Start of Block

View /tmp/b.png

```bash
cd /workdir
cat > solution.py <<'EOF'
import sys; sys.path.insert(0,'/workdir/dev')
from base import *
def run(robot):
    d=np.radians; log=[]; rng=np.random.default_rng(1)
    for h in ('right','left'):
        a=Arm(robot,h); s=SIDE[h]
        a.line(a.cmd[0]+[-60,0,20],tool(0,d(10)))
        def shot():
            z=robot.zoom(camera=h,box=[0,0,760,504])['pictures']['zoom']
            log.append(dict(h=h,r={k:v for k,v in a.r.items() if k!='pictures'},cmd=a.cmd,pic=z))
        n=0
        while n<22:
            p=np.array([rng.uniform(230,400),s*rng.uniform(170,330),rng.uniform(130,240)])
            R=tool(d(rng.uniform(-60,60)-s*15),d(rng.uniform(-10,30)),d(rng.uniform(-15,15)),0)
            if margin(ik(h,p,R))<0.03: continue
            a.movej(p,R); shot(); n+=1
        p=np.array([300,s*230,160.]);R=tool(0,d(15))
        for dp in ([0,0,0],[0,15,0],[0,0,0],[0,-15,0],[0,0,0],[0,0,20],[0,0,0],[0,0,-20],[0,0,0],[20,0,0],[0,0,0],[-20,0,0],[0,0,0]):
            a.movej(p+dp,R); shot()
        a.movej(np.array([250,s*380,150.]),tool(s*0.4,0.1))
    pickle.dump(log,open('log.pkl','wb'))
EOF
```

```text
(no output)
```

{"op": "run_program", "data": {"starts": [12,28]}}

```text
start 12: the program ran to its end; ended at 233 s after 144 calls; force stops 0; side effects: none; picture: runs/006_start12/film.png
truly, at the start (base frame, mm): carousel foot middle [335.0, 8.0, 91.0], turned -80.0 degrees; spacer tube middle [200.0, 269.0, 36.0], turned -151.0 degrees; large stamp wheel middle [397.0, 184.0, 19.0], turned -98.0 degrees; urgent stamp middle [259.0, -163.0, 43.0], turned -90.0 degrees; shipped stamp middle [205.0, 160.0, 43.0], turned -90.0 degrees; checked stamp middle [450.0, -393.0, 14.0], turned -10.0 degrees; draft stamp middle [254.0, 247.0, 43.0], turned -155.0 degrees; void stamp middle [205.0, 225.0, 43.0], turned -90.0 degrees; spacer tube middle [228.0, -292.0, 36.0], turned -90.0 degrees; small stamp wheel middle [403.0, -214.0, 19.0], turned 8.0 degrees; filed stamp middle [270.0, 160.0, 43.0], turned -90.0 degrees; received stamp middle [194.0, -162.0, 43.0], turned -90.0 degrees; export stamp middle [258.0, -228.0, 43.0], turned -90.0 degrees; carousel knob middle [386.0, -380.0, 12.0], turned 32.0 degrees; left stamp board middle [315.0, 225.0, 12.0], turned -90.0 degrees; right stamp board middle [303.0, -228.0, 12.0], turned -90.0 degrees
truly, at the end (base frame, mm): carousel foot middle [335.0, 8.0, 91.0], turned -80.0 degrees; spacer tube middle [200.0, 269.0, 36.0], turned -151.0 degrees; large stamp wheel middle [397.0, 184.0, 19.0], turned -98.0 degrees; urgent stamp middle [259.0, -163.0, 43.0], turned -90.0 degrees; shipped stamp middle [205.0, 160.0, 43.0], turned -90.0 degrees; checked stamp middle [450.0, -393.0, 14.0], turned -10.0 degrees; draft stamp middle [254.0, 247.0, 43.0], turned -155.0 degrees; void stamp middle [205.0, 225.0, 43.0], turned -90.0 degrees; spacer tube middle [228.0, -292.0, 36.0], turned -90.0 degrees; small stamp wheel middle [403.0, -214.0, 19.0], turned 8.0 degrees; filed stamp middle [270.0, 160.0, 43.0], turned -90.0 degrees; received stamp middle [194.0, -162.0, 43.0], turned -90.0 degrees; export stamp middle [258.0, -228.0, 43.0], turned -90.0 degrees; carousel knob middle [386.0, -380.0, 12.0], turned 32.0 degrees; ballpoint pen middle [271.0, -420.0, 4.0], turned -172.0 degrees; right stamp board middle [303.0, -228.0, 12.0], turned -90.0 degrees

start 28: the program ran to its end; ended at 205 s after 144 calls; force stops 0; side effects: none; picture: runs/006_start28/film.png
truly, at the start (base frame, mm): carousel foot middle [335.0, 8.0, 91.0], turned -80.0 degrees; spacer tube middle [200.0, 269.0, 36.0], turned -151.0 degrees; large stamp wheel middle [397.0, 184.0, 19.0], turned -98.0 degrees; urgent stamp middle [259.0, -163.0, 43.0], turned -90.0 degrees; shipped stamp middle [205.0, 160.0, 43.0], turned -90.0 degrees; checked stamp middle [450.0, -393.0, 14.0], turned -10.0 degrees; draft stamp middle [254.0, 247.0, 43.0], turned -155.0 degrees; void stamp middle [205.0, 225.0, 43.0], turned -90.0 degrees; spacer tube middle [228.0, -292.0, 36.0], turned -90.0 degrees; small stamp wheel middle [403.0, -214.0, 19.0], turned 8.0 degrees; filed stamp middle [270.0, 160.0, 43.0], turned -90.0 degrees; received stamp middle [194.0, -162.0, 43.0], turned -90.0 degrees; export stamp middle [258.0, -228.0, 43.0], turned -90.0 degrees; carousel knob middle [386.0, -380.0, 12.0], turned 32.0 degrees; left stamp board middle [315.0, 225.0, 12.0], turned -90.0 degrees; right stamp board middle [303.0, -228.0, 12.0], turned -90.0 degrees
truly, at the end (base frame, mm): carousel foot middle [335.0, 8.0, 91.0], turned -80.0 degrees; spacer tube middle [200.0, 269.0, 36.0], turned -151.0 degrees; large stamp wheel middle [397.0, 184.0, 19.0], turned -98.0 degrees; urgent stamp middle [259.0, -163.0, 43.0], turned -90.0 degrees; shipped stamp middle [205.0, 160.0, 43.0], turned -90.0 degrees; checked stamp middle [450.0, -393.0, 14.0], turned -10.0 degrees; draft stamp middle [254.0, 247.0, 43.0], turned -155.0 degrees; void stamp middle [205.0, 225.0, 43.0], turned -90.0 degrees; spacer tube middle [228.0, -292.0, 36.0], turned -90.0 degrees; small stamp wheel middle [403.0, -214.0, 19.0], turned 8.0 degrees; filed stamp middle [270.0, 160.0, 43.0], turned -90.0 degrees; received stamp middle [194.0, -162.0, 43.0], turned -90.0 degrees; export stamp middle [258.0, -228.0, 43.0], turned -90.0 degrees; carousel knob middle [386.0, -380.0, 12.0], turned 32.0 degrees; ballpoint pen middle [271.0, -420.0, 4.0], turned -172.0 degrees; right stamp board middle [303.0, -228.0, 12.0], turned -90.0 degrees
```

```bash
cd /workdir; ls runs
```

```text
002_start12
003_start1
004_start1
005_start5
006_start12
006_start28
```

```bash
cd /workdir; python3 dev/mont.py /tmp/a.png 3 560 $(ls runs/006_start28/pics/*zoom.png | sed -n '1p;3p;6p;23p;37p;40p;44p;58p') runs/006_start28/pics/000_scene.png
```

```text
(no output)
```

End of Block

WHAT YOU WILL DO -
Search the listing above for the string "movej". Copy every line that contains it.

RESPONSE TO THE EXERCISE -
            a.movej(p,R); shot(); n+=1
            a.movej(p+dp,R); shot()
        a.movej(np.array([250,s*380,150.]),tool(s*0.4,0.1))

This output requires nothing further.